Kebijakan ini mulai berlaku dari 18 Desember 2020 hingga 4 Januari 2021, mengingat kenaikan penyebaran virus Corona di Bali. Bali masuk ke dalam 8 provinsi di Indonesia yang mengalami kenaikan kasus COVID-19.
Kementerian Kesehatan (Kemenkes) sebelumnya telah mengeluarkan Surat Edaran (SE) mengenai harga rapid tes antibodi dan swab PCR mandiri. Untuk rapid test antibodi dikenakan harga tertinggi sebesar RP 150 ribu.
Untuk swab PCR mandiri, Kemenkes menetapkan Rp 900 ribu sebagai harga tertinggi. Meski demikian, sejumlah rumah sakit masih memasang harga lebih tinggi dengan berbagai layanan tambahan yang bisa dipilih sesuai kebutuhan.
Pemerintah belum menetapkan tarif maksimum rapid tes antigen, namun beberapa rumah sakit mematok harga kisaran Rp 200 ribu - Rp 600 ribu.
Saat diwawancara oleh detikcom, layanan tes Soewarna Business Park di Bandara Soekarno Hatta berkisar Rp 200 ribu.
"Rp 200 ribu dengan hasil maksimal 1 jam," kata pihak Soewarna saat dihubungi detikcom, Rabu (16/12/2020).
Sementara itu, menurut President Director AP II Muhammad Awaluddin, biaya rapid test antigen di Bandara Soetta itu dipatok sebesar Rp 385 ribu.
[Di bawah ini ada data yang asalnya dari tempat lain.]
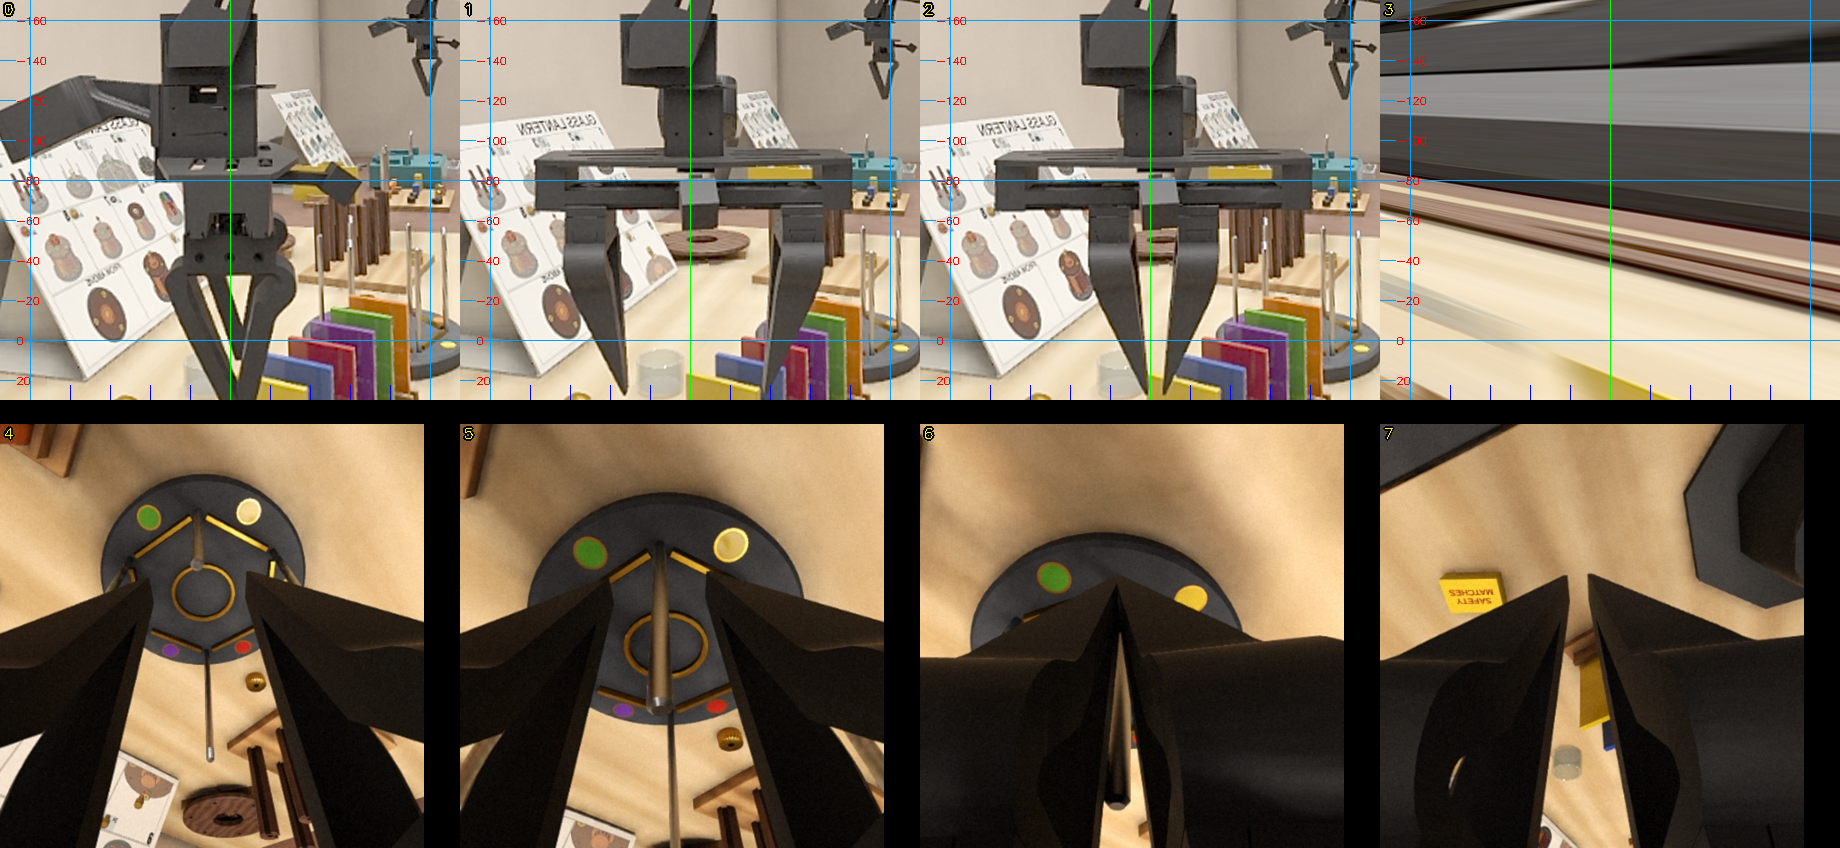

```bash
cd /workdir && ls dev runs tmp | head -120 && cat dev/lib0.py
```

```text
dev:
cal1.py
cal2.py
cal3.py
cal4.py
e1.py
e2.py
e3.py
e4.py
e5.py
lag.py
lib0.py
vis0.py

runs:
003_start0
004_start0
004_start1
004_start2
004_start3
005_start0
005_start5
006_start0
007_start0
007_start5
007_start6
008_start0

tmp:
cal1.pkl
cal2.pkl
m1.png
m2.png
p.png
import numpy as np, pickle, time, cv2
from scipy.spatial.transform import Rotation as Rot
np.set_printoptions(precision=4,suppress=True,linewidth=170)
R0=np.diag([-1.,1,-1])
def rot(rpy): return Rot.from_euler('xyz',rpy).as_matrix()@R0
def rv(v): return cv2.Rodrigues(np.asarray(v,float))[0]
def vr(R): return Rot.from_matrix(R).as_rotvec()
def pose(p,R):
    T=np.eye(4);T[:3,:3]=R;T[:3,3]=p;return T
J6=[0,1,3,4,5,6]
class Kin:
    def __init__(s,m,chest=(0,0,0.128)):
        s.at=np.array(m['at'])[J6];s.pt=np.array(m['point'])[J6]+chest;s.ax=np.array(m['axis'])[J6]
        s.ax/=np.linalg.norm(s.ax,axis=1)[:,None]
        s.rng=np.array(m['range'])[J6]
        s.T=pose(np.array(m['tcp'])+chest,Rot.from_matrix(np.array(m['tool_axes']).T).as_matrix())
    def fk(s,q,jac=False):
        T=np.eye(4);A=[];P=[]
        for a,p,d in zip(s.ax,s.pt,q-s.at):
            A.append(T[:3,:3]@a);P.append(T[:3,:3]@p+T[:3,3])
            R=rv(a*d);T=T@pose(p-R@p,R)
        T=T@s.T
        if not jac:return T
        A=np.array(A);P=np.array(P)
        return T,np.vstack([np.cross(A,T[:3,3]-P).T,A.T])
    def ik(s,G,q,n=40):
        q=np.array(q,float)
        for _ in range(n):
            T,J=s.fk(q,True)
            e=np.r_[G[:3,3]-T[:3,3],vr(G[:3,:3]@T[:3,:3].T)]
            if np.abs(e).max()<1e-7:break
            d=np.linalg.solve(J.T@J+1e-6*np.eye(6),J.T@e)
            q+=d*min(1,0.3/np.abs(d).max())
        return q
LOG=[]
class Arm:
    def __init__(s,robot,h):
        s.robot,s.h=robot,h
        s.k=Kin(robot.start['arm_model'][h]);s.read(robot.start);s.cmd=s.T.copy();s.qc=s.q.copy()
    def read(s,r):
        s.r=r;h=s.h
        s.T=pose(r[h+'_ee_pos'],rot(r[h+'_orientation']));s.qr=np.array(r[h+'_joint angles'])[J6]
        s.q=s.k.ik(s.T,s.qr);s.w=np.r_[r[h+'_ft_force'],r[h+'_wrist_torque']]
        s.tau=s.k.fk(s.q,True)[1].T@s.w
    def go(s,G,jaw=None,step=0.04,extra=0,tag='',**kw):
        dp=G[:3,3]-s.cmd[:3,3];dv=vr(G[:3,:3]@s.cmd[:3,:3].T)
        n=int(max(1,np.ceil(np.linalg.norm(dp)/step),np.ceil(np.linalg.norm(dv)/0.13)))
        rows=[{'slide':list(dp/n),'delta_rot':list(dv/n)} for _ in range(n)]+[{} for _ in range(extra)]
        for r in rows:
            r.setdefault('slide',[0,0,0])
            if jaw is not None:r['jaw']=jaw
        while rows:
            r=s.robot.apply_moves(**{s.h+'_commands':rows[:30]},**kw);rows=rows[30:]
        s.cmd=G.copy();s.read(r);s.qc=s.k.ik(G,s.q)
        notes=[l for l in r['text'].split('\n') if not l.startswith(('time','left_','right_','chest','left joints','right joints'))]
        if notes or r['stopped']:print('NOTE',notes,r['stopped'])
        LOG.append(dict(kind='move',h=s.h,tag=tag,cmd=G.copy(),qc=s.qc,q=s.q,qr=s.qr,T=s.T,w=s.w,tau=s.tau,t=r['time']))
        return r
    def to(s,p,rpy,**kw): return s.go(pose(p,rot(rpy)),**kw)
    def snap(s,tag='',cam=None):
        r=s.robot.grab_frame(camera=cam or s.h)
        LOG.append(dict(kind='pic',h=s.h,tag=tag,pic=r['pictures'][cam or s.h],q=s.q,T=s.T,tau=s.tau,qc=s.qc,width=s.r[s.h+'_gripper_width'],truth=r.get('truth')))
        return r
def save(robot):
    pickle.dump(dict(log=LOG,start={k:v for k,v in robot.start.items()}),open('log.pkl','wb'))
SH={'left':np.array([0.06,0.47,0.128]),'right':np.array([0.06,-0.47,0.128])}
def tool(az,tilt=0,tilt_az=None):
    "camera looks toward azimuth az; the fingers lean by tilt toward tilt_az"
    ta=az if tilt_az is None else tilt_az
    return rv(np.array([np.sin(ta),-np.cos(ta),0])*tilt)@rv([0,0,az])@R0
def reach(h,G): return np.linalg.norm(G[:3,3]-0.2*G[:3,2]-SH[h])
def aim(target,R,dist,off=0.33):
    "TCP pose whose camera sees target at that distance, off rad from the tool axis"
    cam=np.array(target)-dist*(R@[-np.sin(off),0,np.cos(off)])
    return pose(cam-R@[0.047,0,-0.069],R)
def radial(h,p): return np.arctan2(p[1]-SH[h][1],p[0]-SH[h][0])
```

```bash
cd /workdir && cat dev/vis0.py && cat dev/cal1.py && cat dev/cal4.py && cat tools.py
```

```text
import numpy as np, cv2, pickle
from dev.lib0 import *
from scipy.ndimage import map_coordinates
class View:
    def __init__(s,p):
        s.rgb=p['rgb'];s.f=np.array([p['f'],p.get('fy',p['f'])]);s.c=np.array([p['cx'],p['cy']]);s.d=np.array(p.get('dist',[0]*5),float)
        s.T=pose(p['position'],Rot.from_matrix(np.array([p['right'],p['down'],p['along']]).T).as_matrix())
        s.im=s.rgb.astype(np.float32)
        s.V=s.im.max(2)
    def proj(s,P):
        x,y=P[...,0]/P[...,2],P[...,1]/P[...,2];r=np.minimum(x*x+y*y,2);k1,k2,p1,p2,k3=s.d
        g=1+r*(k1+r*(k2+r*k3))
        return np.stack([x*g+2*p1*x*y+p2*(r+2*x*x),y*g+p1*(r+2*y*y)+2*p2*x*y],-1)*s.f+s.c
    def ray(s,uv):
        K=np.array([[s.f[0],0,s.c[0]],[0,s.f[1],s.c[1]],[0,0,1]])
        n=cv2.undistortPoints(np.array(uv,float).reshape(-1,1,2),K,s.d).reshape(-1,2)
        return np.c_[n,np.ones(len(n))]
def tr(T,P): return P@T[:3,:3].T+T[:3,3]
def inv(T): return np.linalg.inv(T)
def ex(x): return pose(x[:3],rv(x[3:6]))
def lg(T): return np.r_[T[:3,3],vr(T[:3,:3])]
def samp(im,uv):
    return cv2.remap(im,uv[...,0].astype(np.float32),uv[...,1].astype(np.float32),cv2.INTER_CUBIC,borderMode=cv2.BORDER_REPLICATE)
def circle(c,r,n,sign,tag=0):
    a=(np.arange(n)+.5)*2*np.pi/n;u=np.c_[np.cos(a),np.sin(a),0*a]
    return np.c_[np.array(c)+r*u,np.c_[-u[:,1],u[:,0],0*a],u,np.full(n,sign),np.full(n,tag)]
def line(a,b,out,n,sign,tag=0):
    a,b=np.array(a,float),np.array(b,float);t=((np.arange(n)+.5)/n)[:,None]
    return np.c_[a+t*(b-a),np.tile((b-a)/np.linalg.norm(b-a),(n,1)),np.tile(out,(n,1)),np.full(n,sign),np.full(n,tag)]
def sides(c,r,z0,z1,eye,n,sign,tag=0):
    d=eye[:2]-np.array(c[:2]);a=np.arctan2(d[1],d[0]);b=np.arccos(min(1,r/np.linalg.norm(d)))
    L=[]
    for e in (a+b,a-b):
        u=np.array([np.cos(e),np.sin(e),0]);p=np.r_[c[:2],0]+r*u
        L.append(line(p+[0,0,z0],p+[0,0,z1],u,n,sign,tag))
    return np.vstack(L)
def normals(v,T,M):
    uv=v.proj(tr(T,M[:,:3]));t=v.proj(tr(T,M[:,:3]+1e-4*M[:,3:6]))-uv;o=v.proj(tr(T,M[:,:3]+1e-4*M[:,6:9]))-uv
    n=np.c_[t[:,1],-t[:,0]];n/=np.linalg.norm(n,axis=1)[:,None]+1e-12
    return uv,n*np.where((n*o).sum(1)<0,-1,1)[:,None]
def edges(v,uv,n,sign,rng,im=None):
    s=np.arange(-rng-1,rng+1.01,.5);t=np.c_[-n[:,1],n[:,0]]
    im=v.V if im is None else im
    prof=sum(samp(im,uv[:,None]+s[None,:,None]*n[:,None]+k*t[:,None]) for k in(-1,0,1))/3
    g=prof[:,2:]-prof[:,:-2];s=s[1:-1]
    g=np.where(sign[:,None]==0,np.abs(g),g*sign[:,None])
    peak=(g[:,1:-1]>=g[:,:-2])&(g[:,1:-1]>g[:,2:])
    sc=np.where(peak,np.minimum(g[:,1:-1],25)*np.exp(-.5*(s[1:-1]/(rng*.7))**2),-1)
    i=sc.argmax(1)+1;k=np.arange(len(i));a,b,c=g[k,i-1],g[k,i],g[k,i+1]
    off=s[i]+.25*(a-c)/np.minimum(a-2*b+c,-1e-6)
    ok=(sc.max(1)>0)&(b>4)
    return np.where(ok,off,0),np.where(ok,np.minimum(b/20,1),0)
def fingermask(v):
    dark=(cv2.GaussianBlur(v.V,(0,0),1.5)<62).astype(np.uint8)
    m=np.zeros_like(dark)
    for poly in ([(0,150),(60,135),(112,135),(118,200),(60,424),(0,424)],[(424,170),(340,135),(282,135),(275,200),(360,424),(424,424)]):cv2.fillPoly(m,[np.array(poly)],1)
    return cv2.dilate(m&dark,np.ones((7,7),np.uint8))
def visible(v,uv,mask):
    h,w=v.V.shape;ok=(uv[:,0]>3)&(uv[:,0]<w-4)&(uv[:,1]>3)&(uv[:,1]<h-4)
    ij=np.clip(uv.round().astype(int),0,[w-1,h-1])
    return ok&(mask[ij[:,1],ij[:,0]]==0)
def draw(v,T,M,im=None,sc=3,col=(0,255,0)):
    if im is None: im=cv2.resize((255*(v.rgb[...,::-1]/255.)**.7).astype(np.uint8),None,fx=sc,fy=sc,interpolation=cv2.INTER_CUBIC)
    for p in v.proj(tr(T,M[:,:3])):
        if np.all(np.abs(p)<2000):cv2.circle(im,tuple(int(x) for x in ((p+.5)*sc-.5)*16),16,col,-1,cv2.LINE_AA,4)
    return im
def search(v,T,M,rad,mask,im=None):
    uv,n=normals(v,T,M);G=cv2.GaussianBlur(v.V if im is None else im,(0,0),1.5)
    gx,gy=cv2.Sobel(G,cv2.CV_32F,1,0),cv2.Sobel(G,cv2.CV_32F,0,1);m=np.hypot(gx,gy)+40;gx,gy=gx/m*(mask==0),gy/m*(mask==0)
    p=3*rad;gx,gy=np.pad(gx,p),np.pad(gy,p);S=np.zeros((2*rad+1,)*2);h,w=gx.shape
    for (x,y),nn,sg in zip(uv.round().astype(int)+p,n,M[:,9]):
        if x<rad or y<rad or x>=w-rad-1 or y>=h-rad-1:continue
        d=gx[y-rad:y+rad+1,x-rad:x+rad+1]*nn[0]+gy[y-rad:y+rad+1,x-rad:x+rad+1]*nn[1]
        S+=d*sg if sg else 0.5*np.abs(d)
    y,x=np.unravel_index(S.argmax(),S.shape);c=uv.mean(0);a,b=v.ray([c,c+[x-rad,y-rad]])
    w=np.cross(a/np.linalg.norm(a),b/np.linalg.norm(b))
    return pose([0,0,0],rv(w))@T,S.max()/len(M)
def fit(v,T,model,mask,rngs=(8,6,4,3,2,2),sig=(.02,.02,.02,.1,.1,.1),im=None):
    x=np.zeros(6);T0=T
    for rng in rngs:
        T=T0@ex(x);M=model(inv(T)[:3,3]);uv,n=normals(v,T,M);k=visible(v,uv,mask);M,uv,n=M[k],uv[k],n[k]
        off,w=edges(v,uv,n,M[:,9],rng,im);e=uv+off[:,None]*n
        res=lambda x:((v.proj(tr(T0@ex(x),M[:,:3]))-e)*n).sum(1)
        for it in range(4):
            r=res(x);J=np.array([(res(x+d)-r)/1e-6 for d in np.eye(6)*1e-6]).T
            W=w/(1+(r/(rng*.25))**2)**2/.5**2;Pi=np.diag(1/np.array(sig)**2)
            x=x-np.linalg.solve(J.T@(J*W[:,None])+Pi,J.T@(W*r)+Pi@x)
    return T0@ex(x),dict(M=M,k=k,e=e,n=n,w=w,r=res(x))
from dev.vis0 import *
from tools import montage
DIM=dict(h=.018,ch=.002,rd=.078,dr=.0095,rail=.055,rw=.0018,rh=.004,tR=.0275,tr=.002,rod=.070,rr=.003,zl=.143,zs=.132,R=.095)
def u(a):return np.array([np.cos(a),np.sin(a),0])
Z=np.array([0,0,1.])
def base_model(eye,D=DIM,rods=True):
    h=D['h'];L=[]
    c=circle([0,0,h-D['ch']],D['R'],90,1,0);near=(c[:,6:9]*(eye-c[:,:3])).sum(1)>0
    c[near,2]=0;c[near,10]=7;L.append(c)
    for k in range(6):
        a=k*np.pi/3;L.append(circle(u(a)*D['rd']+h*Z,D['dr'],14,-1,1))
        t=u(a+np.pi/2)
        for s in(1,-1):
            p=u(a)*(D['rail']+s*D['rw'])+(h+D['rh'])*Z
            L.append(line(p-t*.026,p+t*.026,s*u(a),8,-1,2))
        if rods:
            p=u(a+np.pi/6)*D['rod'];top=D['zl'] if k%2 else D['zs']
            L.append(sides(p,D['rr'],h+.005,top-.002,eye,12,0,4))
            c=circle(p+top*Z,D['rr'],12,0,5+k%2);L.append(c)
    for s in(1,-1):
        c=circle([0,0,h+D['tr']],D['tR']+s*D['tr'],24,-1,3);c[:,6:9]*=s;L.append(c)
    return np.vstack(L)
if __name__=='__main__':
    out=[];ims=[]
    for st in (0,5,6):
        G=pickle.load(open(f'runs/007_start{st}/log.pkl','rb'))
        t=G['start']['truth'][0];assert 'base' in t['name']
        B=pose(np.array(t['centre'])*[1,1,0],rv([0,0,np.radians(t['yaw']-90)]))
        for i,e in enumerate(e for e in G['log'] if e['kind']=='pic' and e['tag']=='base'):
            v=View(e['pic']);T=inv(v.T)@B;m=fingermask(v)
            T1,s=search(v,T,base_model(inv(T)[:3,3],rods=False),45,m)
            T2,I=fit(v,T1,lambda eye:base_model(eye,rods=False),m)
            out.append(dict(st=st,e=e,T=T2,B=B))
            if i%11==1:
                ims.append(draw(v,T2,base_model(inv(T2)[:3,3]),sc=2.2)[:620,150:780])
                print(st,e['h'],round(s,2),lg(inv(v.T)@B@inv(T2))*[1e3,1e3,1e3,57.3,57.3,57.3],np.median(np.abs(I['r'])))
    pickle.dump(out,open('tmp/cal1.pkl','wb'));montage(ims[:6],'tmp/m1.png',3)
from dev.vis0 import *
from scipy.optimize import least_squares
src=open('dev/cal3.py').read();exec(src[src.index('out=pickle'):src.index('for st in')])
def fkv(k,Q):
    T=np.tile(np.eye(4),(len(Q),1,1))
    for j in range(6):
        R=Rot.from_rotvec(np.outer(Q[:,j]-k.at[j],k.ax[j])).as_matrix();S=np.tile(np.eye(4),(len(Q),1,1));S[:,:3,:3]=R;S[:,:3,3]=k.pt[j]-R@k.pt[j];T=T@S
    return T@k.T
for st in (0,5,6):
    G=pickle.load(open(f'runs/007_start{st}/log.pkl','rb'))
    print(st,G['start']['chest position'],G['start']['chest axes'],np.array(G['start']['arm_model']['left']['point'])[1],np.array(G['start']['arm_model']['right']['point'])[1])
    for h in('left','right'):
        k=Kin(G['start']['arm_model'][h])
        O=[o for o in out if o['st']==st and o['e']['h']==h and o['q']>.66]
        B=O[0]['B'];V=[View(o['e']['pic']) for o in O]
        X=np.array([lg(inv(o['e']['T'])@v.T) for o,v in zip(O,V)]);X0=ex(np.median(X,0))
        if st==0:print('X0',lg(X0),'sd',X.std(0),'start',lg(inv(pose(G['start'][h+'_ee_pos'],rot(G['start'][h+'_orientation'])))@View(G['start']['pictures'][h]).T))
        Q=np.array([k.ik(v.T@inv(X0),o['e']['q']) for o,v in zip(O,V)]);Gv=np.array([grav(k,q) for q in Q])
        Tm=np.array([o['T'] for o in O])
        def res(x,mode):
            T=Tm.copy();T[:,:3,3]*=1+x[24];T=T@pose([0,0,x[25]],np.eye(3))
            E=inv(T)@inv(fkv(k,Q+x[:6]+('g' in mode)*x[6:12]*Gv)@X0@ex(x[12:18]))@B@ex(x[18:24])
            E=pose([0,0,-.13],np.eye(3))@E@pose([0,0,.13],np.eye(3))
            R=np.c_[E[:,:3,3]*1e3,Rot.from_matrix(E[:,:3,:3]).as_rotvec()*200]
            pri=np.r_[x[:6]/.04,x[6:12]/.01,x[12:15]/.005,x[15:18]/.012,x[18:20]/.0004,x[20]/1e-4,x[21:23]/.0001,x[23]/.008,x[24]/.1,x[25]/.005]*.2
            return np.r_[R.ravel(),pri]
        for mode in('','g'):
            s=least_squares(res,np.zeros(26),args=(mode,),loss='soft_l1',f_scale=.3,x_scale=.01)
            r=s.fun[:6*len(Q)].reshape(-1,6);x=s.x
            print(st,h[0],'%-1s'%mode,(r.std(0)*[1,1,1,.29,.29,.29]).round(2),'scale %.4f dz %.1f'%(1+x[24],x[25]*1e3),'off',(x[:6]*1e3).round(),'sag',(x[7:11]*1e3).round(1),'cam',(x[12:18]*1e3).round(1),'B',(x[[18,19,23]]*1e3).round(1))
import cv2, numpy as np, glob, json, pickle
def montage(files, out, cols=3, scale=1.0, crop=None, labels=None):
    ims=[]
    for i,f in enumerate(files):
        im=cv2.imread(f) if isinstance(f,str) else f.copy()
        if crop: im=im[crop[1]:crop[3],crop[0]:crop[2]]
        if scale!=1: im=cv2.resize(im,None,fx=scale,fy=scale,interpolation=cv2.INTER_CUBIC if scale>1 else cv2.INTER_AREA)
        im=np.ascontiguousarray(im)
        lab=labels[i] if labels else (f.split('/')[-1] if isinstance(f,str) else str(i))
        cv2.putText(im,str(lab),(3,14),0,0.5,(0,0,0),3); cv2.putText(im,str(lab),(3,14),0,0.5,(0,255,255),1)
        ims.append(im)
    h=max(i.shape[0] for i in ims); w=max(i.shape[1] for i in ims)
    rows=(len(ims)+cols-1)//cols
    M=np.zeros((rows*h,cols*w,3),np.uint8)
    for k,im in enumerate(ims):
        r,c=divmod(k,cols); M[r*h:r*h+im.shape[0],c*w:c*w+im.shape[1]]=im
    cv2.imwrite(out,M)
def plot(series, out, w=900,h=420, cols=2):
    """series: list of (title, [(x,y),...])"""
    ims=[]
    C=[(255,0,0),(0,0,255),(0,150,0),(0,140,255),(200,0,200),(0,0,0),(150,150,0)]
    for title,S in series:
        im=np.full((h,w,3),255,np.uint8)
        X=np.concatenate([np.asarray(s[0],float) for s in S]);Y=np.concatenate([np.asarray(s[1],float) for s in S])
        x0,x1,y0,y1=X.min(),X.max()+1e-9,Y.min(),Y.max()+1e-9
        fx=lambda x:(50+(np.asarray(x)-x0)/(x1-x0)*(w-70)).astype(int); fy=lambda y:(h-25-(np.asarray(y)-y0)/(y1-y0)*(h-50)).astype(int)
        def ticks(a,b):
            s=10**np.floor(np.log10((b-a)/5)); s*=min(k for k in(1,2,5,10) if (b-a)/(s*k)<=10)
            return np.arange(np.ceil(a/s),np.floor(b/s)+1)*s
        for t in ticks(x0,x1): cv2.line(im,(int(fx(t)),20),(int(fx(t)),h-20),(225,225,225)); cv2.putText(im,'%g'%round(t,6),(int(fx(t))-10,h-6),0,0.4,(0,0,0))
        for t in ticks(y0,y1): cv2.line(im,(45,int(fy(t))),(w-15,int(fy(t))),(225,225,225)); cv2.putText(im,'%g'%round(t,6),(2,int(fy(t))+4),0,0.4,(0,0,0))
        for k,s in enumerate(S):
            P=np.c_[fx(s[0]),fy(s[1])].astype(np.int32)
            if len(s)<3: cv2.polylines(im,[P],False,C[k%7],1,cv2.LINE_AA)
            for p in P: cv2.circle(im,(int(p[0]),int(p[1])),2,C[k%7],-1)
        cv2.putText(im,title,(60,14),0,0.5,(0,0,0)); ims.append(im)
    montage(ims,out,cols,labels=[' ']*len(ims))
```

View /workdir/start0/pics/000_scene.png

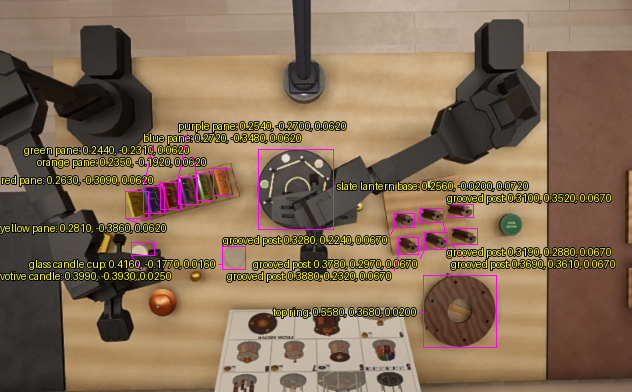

Hasilnya sudah bisa diketahui dalam 15 menit.
Sesuai dengan SE Gugus Tugas No. 9/2020, penumpang diperbolehkan melakukan penerbangan jika membawa Surat Kesehatan dan surat keterangan tes PCR dengan hasil negatif atau surat rapid test dengan hasil non reaktif. Surat keterangan tersebut berlaku 14 hari setelah keberangkatan.